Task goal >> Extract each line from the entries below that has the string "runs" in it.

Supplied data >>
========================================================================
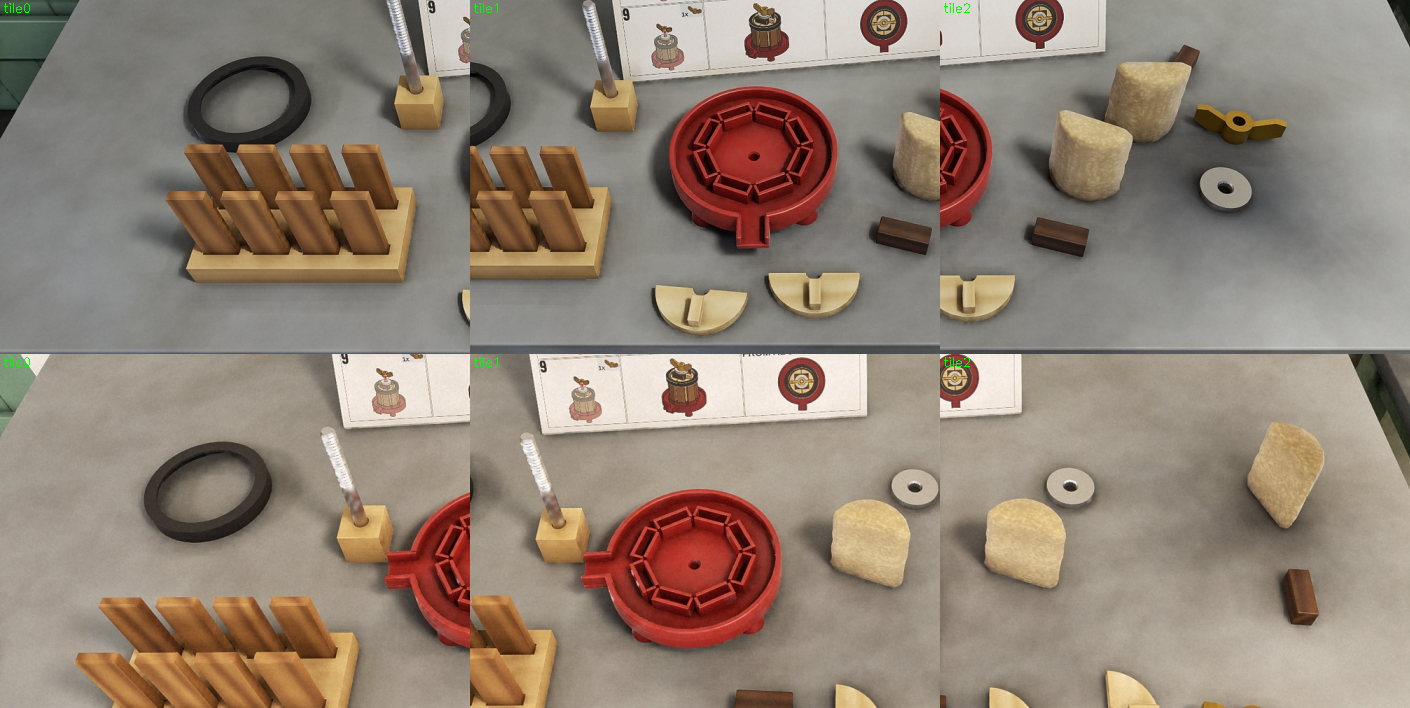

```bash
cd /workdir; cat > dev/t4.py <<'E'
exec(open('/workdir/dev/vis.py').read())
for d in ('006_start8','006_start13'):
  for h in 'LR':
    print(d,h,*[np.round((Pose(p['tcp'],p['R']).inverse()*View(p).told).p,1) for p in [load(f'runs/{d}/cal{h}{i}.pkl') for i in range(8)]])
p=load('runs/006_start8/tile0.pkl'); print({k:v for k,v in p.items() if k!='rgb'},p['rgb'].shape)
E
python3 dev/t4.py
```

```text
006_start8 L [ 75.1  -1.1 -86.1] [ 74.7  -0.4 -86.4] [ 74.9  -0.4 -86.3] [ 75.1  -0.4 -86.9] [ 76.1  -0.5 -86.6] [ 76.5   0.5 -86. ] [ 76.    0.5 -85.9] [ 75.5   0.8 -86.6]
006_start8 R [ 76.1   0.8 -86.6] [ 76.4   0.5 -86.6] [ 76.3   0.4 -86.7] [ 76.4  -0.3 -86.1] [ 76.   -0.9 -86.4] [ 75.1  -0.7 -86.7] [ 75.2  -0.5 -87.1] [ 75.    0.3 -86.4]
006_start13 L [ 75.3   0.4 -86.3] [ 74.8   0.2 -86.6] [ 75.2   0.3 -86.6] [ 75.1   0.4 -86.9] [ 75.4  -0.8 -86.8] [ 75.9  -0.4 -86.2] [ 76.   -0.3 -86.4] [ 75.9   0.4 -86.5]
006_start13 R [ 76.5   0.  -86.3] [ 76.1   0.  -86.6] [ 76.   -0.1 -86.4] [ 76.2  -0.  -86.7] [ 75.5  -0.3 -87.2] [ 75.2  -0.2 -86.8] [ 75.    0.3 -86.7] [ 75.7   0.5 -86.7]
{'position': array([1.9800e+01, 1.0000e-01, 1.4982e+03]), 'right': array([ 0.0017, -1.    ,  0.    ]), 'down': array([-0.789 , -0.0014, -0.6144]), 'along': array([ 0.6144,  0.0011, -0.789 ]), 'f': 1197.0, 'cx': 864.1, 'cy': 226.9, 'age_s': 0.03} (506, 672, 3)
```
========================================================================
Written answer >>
    print(d,h,*[np.round((Pose(p['tcp'],p['R']).inverse()*View(p).told).p,1) for p in [load(f'runs/{d}/cal{h}{i}.pkl') for i in range(8)]])
p=load('runs/006_start8/tile0.pkl'); print({k:v for k,v in p.items() if k!='rgb'},p['rgb'].shape)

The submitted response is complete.